Building on the past results and achievements[3] in some cities in Europe, a large scale pilot will cover a series of cities to operate as reference zones for showcasing and experimenting new citizen-centred IoT services. Starting from users' expressed preferences and needs, these cities will experiment and test similar new services and solutions, also through involvement of creativity hubs such as fablabs, co-working spaces, and gather experience at scale and evaluate citizens' acceptability and endorsement. It will enable SMEs to use open demonstrators to test innovative new services. This includes advanced solutions for traditional services' provisioning e.g. water management but also solutions that are at the edge of authorised business practices or regulation (ex: sharing of electricity, autonomous vehicles) and thus require dedicated testing zones. Whenever applicable, pilots will provide evidence of access to city areas where legal contexts are adapted to the demonstration requirements (i.e. 'reference zones'). Federation and interoperability between platforms may be considered as appropriate, as well as the ability to integrate data from different service providers. The number of users involved and duration of pilot services should be sufficient to ensure statistical significance in impact analysis, with a minimum of 4 pilot sites in 4 countries.

Pilot 5: Autonomous vehicles in a connected environment

The pilot addresses the added value and the potential of applying IoT for autonomous vehicles in a connected environment.

It should test scenarios of deployment of safe and highly and fully autonomous vehicles (up to SAE[4] international level 5, full automation) in various representative use case scenarios, exploiting local and distributed information and intelligence. Core technologies include reliable and real-time platforms managing mixed criticality car services, advanced sensors and Internet information sources around which value-added apps may be constructed, efficient navigation and improved decision-making technology, interconnectivity between vehicles, vehicle to infrastructure communication. Using advanced technologies for connectivity is seen as an asset. The selected scenarios will provide proofs of concept showing how such technology provides benefits affecting users on a daily basis, for instance on the highways or in urban congested environment, either on dedicated lanes or mixing autonomous connected vehicles and legacy vehicles. To make a real step towards future large scale deployment and to demonstrate dependability, robustness and resilience of the technology over longer period of time and under a large variety of conditions, priority will be given to permanent installations and sustainable pilots rather than to temporary prototypes or demonstrators.

These evolutions are expected to be supported by an open service platform which may have access to all in vehicle embedded information sources and to car surrounding information, in view of providing value-added apps e.g. intelligent maintenance.
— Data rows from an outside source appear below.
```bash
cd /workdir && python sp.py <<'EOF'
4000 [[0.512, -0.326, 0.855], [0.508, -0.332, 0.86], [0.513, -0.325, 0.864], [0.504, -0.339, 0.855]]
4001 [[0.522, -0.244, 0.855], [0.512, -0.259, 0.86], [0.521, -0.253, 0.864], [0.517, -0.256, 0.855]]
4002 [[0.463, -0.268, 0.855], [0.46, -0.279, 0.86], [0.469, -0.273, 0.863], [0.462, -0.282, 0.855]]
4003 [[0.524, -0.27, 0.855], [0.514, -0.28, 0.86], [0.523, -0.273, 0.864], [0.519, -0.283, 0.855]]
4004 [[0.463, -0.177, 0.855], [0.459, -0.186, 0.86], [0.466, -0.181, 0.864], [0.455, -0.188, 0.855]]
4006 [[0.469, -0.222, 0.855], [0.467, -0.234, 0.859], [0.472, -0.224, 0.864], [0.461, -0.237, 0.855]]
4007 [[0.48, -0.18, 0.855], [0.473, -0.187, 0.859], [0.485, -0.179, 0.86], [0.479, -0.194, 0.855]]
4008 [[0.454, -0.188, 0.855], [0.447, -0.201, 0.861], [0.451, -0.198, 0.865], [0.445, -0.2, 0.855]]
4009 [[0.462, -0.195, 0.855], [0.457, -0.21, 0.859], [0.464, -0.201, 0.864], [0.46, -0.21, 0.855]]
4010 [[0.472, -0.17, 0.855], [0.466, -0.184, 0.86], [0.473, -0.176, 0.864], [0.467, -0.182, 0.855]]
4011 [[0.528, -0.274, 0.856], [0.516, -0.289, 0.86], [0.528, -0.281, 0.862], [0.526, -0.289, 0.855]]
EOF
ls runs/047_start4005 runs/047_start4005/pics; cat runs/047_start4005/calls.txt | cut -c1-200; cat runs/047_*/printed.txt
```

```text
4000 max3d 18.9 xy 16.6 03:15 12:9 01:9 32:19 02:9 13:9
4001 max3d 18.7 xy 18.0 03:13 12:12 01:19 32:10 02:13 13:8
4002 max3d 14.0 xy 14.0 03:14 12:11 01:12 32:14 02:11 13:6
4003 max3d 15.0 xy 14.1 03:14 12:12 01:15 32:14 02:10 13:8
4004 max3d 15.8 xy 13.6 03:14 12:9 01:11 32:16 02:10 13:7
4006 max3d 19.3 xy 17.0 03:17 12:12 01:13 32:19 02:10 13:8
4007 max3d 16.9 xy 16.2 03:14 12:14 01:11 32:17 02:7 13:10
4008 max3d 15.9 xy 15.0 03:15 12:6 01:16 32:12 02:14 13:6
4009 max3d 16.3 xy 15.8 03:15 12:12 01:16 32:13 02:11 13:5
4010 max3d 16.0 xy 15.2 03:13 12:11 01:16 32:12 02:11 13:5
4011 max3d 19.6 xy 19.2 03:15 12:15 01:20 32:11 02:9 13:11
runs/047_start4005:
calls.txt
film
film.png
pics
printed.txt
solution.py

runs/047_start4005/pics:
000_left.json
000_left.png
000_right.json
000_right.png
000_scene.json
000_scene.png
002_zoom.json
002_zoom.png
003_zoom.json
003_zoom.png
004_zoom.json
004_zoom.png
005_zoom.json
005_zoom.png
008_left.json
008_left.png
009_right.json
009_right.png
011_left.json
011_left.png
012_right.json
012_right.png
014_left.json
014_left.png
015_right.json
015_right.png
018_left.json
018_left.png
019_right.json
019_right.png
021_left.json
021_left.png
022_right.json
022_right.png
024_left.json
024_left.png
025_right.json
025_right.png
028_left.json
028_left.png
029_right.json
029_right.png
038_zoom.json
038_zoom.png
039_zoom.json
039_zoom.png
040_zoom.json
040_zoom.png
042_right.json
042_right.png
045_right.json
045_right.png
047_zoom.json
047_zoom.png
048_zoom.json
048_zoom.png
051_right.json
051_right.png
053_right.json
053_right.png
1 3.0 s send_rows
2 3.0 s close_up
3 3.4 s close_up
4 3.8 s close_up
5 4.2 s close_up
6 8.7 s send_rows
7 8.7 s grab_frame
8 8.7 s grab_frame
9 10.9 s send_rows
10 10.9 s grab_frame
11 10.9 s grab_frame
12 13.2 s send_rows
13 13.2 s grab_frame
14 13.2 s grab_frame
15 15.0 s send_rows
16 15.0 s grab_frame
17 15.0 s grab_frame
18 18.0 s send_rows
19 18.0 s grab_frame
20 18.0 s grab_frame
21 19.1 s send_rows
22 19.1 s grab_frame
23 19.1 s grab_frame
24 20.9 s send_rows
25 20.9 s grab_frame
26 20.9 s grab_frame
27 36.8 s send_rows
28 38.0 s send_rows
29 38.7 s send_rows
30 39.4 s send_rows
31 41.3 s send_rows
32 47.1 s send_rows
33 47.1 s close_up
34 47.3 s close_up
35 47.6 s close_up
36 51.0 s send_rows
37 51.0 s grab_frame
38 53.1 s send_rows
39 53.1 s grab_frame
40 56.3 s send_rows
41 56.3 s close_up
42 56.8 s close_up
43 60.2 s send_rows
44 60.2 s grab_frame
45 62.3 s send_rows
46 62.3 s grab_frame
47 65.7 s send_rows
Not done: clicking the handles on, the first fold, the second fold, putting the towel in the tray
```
Key barriers to the deployment of such vehicles and ecosystems such as robustness of the perception, how to keep users of highly and fully automated vehicles sufficiently engaged and overall user acceptance are in scope, as well as economic, ethical, legal and regulatory issues.

Specific Pilot considerations:

  • Mapping of pilot architecture approaches with validated IoT reference architectures such as IoT-A enabling interoperability across use cases;
  • Common or interoperable object connectivity/functionality/intelligence approaches on various levels – protocols, data formats
  • Common or interoperable set of IoT related enablers and services. Pilots are requested to address the elements that provide the basis for interoperability with related fields outside the pilot especially for key aspects such as object identification/naming, service publication characteristics, search, semantic properties.
  • For the incorporation of users of the pilots, developers of additional applications, replication of the pilot through new sites or new connected devices, and complementary assessment of the acceptability of the use case where appropriate, the actions may involve financial support to third parties in line with the conditions set out in Part K of the General Annexes. Each consortium will define the selection process of the third parties for which financial support will be granted (typically in the order of EUR 100 000 to 300 000[5] per party). Up to 20% of the EU funding requested by the proposal may be allocated to the purpose of financial support to third parties[6].
  • Exchange on requirements for legal accompanying measures.
  • Involvement of social scientists and representative user groups, in order to design systems that are useful and acceptable for people/citizens and optimise testing and experimentation.
  • Integration of objects, devices and systems in an IoT environment adapted to the expressed needs of the users.

Pilots Implementation:

Pilots in the selected areas will clearly identify the supply and demand sides. The effort devoted to supply and demand should be balanced for each pilot.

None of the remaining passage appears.